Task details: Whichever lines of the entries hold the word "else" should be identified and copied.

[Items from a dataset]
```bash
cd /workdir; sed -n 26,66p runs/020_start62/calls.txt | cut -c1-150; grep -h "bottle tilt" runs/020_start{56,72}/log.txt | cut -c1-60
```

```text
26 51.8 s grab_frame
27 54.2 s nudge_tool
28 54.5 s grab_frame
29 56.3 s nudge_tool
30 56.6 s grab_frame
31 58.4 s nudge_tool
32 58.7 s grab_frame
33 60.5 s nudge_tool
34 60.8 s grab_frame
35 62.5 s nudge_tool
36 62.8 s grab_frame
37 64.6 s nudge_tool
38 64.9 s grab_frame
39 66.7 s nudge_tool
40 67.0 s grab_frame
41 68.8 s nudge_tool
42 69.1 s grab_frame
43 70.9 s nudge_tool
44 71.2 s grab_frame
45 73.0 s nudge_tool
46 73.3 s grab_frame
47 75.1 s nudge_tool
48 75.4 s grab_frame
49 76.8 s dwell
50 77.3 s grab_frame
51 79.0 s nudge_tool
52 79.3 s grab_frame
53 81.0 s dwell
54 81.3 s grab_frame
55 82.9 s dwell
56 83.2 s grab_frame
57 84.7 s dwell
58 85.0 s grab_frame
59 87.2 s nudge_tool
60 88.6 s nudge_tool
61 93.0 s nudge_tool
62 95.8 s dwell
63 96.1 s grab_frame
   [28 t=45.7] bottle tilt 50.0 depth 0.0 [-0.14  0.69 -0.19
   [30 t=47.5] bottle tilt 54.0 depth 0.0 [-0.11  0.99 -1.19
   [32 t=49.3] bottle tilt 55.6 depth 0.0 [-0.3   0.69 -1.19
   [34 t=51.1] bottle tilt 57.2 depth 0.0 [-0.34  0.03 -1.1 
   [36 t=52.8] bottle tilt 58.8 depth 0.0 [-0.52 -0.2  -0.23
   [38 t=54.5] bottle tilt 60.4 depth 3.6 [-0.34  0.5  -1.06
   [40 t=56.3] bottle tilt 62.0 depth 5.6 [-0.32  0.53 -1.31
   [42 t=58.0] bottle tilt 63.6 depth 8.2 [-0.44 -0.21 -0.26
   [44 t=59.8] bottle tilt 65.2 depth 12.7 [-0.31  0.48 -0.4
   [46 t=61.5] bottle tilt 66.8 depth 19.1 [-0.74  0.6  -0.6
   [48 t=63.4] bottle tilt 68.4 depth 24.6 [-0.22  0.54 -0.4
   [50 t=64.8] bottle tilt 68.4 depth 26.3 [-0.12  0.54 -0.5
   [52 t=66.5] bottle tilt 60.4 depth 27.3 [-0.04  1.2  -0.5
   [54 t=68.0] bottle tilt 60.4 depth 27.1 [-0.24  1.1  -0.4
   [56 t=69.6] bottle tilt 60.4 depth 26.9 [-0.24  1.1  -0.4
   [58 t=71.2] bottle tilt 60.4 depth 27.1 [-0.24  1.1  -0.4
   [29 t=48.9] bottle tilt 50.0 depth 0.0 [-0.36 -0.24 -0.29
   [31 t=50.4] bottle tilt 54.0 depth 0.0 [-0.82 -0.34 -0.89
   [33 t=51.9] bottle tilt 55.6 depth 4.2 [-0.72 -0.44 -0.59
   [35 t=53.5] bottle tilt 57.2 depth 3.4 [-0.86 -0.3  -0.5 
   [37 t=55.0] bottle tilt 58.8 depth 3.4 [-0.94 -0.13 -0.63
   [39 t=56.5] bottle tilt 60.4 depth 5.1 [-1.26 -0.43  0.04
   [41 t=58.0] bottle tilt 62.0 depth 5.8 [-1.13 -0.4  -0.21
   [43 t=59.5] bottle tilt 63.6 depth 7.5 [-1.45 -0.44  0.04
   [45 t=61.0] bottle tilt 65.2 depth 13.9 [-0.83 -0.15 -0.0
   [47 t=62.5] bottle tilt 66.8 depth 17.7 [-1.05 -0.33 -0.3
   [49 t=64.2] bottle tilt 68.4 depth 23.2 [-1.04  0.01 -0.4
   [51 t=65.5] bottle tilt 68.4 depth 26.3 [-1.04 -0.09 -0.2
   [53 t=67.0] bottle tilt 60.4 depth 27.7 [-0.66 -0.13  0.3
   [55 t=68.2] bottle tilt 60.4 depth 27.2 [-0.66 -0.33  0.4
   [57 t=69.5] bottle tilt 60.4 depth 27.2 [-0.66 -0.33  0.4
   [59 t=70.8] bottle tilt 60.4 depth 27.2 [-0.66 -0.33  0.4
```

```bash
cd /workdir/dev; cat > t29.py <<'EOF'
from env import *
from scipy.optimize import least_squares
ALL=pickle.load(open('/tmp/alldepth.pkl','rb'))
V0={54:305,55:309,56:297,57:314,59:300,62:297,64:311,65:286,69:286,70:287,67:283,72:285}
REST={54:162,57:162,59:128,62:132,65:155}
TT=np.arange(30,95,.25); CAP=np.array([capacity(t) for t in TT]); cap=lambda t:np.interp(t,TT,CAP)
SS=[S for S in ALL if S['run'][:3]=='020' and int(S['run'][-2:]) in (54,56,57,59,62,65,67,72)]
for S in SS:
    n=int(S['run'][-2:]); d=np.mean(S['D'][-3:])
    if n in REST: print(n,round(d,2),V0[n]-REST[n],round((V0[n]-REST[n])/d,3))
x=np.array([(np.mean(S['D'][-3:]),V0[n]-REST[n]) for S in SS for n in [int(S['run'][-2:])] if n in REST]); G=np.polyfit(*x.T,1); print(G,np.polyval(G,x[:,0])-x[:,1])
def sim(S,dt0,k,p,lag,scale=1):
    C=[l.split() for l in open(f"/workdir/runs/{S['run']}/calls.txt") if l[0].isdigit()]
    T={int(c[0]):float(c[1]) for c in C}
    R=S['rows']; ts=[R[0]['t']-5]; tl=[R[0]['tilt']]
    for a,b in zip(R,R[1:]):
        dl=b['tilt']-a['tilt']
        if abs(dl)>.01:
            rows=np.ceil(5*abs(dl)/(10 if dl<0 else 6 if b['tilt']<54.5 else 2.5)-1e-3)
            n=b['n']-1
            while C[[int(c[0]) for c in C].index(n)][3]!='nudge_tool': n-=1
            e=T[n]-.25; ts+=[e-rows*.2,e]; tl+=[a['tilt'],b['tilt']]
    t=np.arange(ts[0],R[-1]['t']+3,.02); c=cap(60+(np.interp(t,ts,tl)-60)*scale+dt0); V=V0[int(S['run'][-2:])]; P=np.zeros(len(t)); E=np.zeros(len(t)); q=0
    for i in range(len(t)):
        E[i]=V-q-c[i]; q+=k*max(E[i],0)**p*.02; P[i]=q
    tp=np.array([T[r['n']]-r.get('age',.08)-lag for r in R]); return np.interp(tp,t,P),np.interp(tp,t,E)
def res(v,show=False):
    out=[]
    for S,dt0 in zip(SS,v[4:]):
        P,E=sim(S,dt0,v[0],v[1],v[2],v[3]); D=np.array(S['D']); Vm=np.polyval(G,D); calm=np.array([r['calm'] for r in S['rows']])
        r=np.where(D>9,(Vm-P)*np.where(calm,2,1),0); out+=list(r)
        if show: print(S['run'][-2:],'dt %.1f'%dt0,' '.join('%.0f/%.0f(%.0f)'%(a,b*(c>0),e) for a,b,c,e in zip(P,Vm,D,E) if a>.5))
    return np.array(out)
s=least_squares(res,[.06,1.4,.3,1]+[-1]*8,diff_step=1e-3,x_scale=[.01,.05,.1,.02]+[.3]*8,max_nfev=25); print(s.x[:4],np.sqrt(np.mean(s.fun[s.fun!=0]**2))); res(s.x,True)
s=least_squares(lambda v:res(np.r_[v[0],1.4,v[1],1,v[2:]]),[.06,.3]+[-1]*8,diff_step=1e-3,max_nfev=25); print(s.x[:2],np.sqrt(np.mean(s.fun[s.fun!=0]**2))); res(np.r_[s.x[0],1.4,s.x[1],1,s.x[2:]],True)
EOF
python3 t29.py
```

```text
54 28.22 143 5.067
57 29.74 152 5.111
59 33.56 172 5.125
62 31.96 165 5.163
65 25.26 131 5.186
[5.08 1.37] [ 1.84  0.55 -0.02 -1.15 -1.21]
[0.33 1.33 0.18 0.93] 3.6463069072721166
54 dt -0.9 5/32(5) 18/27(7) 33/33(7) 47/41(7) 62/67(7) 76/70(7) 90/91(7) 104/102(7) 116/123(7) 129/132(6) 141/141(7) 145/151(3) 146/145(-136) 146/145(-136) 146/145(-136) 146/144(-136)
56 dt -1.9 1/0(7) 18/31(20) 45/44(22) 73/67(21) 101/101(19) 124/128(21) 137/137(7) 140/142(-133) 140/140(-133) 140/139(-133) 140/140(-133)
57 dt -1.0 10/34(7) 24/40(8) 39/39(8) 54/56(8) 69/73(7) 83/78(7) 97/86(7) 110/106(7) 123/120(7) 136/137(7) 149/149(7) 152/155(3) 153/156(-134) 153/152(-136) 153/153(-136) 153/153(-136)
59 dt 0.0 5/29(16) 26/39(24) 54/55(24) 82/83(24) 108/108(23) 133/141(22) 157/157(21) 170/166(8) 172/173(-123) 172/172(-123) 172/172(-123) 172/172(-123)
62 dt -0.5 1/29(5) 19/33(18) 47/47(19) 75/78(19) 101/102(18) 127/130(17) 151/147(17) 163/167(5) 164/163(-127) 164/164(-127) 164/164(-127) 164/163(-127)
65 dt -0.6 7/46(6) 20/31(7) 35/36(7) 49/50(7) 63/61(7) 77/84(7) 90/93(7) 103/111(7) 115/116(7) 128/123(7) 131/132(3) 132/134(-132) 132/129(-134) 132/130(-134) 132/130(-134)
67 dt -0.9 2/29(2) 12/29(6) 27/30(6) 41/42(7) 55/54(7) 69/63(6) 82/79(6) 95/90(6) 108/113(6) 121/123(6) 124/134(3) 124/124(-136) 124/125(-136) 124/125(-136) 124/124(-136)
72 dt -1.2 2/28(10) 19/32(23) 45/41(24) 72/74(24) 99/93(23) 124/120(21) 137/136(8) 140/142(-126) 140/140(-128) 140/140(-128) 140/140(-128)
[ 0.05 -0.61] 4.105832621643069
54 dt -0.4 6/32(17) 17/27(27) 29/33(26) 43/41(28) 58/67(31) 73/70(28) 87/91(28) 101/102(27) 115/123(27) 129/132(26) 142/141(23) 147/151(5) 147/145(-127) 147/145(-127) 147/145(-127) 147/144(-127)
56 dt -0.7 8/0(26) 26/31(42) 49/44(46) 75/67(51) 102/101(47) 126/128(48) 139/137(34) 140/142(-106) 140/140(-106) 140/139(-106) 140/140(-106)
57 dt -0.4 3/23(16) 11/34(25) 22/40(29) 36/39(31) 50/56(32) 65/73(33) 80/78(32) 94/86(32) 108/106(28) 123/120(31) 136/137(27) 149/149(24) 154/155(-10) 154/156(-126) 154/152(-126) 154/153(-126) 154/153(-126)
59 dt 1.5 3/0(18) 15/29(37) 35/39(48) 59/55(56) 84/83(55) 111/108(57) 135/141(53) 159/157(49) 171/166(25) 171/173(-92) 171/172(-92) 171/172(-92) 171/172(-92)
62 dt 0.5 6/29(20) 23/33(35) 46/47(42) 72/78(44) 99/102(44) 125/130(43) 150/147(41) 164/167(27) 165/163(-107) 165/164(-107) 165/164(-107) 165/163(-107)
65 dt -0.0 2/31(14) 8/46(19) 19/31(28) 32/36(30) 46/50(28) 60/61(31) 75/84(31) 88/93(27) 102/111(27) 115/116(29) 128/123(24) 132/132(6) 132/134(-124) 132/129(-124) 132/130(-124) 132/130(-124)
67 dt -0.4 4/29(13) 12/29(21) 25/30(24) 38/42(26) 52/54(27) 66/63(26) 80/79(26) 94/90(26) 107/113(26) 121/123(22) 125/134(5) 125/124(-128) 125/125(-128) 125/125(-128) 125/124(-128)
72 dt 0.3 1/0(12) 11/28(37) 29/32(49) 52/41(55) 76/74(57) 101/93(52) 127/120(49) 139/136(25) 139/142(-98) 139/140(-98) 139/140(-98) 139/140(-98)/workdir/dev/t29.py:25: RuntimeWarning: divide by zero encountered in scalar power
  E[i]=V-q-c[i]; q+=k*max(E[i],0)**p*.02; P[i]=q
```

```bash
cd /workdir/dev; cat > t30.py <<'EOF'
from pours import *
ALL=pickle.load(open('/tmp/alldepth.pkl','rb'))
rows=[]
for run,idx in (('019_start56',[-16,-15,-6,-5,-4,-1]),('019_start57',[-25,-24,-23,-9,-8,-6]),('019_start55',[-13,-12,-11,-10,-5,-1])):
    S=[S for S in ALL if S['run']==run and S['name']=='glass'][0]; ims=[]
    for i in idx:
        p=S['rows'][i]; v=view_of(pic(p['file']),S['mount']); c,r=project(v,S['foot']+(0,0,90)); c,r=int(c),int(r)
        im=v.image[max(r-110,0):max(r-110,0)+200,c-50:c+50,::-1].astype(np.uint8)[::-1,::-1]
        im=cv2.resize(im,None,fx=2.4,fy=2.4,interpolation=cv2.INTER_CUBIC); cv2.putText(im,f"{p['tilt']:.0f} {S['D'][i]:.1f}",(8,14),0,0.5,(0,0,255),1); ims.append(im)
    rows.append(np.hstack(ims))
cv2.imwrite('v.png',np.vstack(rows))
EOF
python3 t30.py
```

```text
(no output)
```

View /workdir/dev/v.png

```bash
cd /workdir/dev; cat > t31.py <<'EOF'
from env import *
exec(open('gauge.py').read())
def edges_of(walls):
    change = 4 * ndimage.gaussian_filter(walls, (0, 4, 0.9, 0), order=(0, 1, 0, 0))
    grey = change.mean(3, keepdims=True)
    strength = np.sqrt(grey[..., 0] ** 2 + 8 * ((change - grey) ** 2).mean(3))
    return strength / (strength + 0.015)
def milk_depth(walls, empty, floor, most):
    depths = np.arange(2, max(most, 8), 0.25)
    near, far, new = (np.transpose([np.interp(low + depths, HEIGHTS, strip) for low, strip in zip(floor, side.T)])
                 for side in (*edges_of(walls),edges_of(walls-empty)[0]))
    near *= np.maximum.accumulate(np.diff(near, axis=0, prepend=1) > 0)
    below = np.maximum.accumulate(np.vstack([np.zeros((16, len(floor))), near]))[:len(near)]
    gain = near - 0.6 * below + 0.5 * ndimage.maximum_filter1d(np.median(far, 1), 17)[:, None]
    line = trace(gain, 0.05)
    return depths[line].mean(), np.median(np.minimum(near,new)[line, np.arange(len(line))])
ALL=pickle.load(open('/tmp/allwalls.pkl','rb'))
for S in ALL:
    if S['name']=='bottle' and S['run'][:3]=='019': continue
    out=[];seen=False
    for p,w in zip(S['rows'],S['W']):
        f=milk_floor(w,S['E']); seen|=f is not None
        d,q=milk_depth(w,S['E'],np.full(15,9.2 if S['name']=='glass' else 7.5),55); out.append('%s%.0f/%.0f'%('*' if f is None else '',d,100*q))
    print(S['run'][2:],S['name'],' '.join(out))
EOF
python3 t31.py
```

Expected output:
            rows=np.ceil(5*abs(dl)/(10 if dl<0 else 6 if b['tilt']<54.5 else 2.5)-1e-3)
        d,q=milk_depth(w,S['E'],np.full(15,9.2 if S['name']=='glass' else 7.5),55); out.append('%s%.0f/%.0f'%('*' if f is None else '',d,100*q))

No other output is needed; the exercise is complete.